À Saint‑Bonnet‑de‑Joux, au Rousset‑Marizy et à Gourdon, des moutons ont été tués, blessés ou ont disparu. Quatre attaques en quelques jours. Le loup est suspecté. Dans le Charolais, sa présence n’avait plus été signalée depuis six ans. Les éleveurs sont sous le choc. Certains parlent de traumatisme. La préfecture rappelle les aides et les tirs de défense. Mais la peur, elle, ne se décrète pas.
Guillaume, éleveur à Gourdon, découvre lundi matin deux agneaux morts. L’un à moitié mangé, l’autre l’épaule dévorée. Il reconnaît aussitôt le scénario : déjà victime d’une attaque en 2020. Vingt-deux kilomètres plus au sud, Philippe et sa femme constatent des bêtes éventrées. « Je suis rentrée dans la bergerie, j’étais complètement effondrée », raconte son épouse. « Ça m’a traumatisée. Je ne dors plus. Si ça arrivait une deuxième fois, je ne reviendrais pas. » Des mots qui glacent, qui disent la détresse d’un métier déjà fragile.
En quelques jours, quatre attaques sont répertoriées : jeudi à Saint‑Bonnet‑de‑Joux, vendredi et samedi au Rousset‑Marizy, lundi à Gourdon. Une première dans cette zone. Ces dernières années, les attaques étaient plutôt recensées plus au nord du département. Le loup serait-il descendu plus bas ? La préfecture n’écarte pas sa responsabilité, mais attend les analyses de l’Office français de la biodiversité (OFB). Des constats sont en cours. Des pièges photographiques pourront confirmer la présence de l’animal.

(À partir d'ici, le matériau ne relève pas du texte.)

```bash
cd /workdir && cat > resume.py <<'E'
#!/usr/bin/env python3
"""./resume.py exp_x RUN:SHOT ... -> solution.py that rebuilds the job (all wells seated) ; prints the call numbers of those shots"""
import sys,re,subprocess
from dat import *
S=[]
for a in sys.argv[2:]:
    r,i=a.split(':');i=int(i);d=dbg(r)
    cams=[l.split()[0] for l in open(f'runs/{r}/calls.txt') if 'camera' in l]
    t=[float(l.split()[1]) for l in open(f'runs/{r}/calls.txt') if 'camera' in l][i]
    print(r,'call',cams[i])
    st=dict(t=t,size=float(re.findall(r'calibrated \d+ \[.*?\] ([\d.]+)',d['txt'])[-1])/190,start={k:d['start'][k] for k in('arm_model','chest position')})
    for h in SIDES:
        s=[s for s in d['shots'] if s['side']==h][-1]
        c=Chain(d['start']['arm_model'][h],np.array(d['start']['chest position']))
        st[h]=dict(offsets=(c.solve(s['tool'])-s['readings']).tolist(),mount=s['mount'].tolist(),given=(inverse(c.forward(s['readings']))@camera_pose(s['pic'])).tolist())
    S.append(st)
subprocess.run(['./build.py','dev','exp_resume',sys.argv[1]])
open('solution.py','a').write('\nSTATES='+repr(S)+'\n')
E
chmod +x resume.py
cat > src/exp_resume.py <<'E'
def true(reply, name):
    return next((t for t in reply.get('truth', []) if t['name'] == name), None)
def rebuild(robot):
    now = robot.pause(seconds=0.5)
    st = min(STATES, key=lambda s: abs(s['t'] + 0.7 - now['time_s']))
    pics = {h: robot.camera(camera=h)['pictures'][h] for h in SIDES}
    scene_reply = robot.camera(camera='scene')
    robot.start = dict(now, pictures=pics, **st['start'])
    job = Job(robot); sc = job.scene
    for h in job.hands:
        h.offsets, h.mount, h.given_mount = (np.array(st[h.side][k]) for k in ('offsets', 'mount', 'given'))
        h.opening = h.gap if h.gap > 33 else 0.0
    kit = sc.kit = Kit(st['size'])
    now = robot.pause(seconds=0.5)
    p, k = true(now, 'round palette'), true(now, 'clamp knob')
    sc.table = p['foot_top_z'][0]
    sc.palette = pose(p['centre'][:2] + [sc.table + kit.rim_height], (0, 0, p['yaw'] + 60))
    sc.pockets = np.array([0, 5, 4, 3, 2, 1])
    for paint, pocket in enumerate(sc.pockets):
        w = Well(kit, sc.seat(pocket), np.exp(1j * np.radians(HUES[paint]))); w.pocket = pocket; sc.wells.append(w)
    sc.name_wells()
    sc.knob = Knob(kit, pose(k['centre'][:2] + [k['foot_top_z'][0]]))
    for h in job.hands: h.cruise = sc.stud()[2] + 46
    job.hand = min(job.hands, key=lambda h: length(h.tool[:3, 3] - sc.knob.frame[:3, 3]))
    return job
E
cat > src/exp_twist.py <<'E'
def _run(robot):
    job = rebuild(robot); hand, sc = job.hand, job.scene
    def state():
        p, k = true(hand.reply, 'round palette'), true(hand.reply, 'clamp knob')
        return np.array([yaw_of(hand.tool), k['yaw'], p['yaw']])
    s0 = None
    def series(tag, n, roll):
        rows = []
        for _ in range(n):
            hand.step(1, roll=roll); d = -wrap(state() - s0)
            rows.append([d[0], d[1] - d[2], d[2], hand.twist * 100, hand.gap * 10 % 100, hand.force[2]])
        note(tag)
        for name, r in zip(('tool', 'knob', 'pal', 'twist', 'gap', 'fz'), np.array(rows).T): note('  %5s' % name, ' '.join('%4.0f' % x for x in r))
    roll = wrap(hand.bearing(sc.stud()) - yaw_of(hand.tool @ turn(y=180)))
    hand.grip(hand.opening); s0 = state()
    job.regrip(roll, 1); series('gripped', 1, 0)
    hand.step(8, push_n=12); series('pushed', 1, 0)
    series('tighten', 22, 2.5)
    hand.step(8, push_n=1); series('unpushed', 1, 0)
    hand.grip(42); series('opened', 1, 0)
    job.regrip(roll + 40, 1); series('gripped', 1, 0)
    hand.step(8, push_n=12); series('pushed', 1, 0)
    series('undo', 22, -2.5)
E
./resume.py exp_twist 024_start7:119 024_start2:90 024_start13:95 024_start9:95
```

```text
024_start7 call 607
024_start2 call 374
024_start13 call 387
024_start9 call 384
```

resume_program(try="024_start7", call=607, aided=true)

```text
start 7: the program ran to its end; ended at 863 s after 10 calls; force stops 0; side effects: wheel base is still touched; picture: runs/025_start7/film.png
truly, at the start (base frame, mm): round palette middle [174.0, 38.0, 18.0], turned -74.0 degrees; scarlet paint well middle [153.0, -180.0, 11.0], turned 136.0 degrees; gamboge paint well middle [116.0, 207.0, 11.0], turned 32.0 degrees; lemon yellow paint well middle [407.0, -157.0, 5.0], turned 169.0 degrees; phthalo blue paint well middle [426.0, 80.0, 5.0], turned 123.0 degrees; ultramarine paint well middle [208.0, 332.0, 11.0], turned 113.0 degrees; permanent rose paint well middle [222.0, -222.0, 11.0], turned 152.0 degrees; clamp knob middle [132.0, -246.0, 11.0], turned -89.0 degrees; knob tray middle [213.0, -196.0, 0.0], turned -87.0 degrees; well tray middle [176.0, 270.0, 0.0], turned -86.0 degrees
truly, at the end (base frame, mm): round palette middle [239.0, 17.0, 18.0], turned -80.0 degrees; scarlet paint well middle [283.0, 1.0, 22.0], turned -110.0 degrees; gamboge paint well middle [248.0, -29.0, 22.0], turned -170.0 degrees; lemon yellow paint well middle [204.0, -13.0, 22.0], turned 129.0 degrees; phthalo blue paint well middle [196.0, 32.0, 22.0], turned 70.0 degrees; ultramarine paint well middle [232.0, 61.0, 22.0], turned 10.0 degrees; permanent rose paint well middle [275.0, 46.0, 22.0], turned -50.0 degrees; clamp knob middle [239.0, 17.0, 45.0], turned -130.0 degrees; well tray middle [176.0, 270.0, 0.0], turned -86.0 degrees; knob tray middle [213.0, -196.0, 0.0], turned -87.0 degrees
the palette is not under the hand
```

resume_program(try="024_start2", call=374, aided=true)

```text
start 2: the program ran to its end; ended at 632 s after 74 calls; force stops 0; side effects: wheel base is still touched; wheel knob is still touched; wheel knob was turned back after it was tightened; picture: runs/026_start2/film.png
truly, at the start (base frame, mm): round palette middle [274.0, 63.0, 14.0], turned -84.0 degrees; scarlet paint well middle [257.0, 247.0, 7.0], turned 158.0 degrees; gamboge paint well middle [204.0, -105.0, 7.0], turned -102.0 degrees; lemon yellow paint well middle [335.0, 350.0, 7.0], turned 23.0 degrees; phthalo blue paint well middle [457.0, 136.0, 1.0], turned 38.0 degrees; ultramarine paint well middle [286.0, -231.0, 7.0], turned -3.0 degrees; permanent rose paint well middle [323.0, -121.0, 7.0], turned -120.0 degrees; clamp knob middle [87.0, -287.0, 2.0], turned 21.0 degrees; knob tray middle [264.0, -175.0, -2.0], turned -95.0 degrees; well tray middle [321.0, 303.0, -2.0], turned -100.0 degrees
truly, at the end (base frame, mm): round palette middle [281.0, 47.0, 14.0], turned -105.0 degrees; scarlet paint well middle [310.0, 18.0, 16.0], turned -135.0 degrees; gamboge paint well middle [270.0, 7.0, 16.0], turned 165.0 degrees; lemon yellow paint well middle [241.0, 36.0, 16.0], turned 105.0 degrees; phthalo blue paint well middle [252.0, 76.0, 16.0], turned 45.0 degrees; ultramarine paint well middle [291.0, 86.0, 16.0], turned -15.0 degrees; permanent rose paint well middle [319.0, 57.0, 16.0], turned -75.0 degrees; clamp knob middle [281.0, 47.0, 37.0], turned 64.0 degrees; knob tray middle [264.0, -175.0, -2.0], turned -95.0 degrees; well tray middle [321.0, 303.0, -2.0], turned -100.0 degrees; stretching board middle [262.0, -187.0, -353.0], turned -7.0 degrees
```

Face à cette recrudescence, la préfecture rappelle les dispositifs existants : chiens de protection, clôtures électrifiées, avec aides financières jusqu’à 80 % pour l’achat jusqu’au 31 juillet. Des tirs de défense sont possibles, sous conditions, après déclaration. Encore faut-il que les éleveurs aient le temps et l’énergie de se former, d’installer, de surveiller. La charge est lourde, la peur aussi.
Le Charolais n’est pas nouveau dans ce combat. En 2020 et 2021, plusieurs attaques avaient déjà eu lieu, avec des bilans parfois lourds (des dizaines de moutons tués en une semaine). Les éleveurs jugent ces épisodes successifs comme une menace directe à la viabilité de leurs exploitations. Entre les charges, les normes, les prix, et maintenant le prédateur, l’équation devient intenable.
La préfecture insiste : il faut déclarer chaque attaque rapidement, pour que l’OFB puisse expertiser. Les indemnisations existent, mais elles ne remplacent pas les bêtes tuées, ni le sommeil perdu. Et si le loup est officiellement reconnu, le protocole national prévoit des plafonds de tirs. De quoi rassurer ? Pas vraiment.
Dans les chaumières du Charolais, on scrute les bois, on verrouille les parcs, on écoute les chiens. On espère que la bête repartira plus haut. On redoute qu’elle s’installe. La cohabitation avec le loup est possible, disent les techniciens. Mais pour l’éleveur qui trouve ses bêtes éventrées, la théorie ne pèse pas lourd. Seule la réalité du sang compte.